Rispetto alle banche di immagini, il vantaggio è la personalizzazione. Non devo adattare la mia idea a una fotografia già disponibile. D’altra parte, una banca immagini offre spesso maggiore prevedibilità: vedo subito il contenuto e posso scegliere quello che corrisponde alle mie esigenze. Se mi serve una foto realistica e pronta per un uso specifico, la ricerca tradizionale può essere più rapida.
Rispetto ai software video completi, l’app riduce la complessità iniziale ma non sostituisce montaggio, organizzazione delle scene e controllo della timeline. La sceglierei per generare un concetto o una breve suggestione, mentre userei un programma dedicato quando il progetto richiede tagli precisi, audio sincronizzato e continuità narrativa.
Per chi vale davvero la pena provarla
La vedo adatta a chi è curioso di sperimentare con immagini e video senza trasformare ogni prova in un progetto tecnico. Può essere utile a studenti, creatori occasionali, persone che gestiscono contenuti personali e utenti che hanno spesso idee visive ma non sanno disegnarle. Anche chi vuole semplicemente giocare con scenari improbabili può trovare soddisfazione nel confronto tra prompt e risultato.
È particolarmente interessante per chi lavora per iterazioni. Se mi piace provare cinque direzioni prima di scegliere quella giusta, la generazione da testo offre un modo veloce per confrontare atmosfere diverse. Il beneficio non è soltanto ottenere un’immagine, ma scoprire quale versione comunica meglio ciò che avevo in mente.
La eviterei, invece, se cerco un controllo assoluto, un risultato sempre identico al riferimento o un ambiente professionale con strumenti manuali completi. Anche chi ha poco interesse per la creazione potrebbe usarla solo per pochi minuti e poi preferire un’app di intrattenimento tradizionale. In quel caso la sua natura generativa sarebbe più un ostacolo che un vantaggio.
Il limite di età PEGI 16 va considerato prima di installarla e usarla in famiglia.

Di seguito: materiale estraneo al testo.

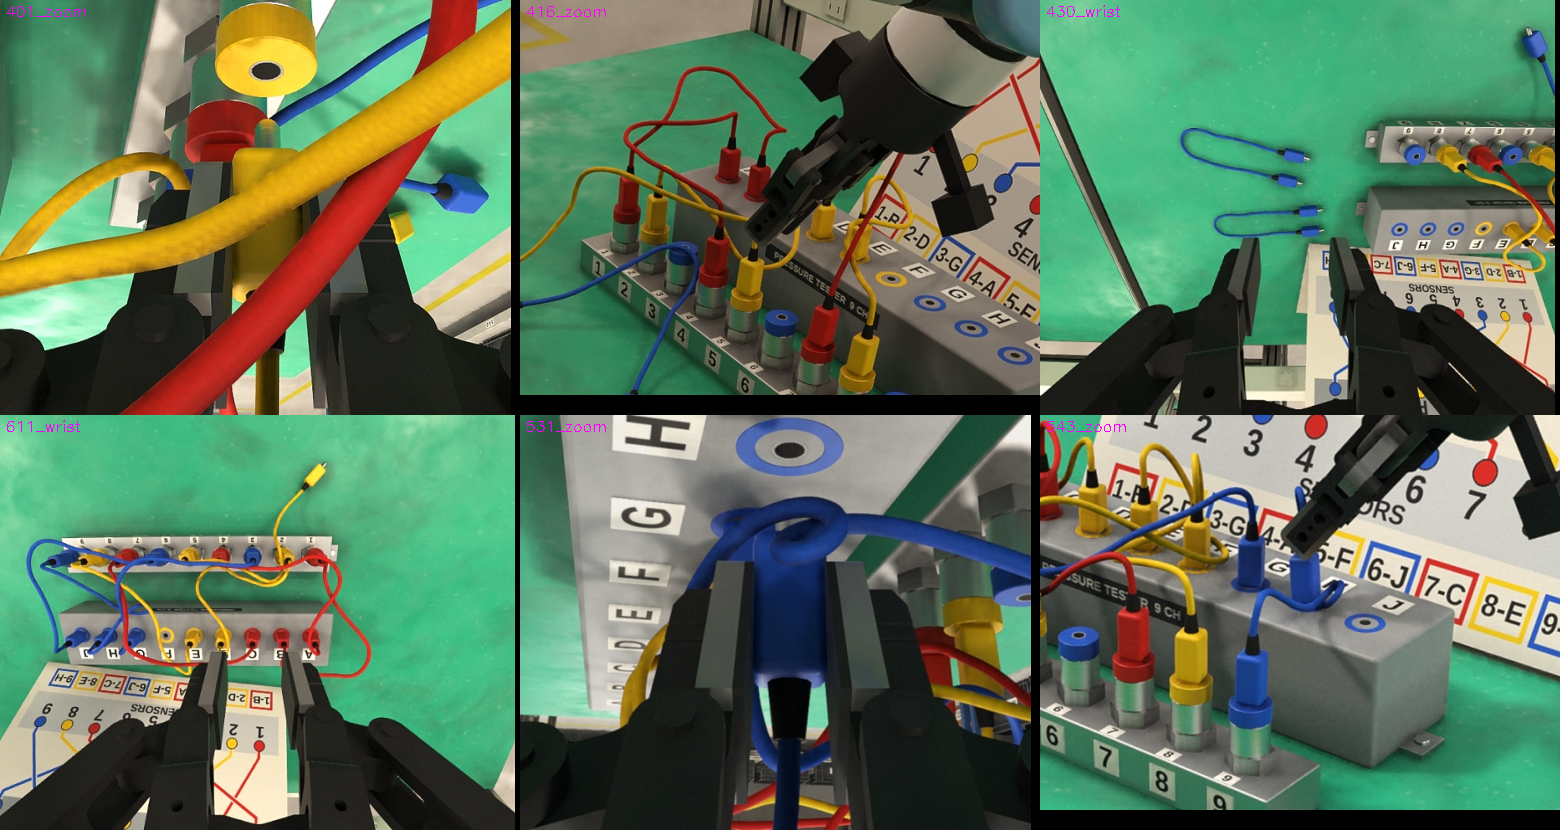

Non la presenterei come un’app destinata ai bambini, e accompagnerei con attenzione qualsiasi utilizzo da parte di utenti più giovani. Il fatto che sia gratuita da provare non cambia questa valutazione.
Versione, compatibilità e impressione generale
La versione attuale è la 1.3.9 e l’app richiede almeno Android 7.0. Per chi utilizza un dispositivo compatibile, l’accesso è quindi rivolto anche a telefoni non recentissimi, mentre l’esperienza concreta dipenderà comunque dalla capacità del dispositivo di gestire il flusso scelto e dalla qualità della connessione disponibile durante l’uso. Non la installerei su un telefono quasi pieno senza prima liberare spazio e chiudere le app non necessarie.
Il progetto è sviluppato da dera Nigeria limited e ha superato le diecimila installazioni. Questo la colloca in una fase ancora relativamente contenuta rispetto ai servizi creativi più conosciuti, ma non è un motivo sufficiente per scartarla. Per me conta soprattutto capire se il suo modo di lavorare, basato su prompt e variazioni, corrisponde alle mie necessità.
La mia valutazione finale è positiva, ma circoscritta. Nova: Art Image&Video Ai mi sembra valida quando voglio trasformare rapidamente un’idea in una bozza visiva e accetto di correggere il risultato attraverso più tentativi. La sua forza è l’accessibilità creativa; il suo punto debole è il controllo limitato sui dettagli e sulla continuità, soprattutto quando l’obiettivo diventa più professionale.
La proverei per creare concept, immagini personalizzate, variazioni da un riferimento e brevi idee video. Prima di pagare, però, verificherei quanto spesso la uso e leggerei con attenzione ogni schermata relativa agli acquisti integrati. Se cerchi un compagno per esplorare possibilità visive, può diventare un passatempo sorprendentemente utile. Se cerchi precisione editoriale, montaggio completo o risultati garantiti al primo tentativo, sceglierei strumenti più specializzati.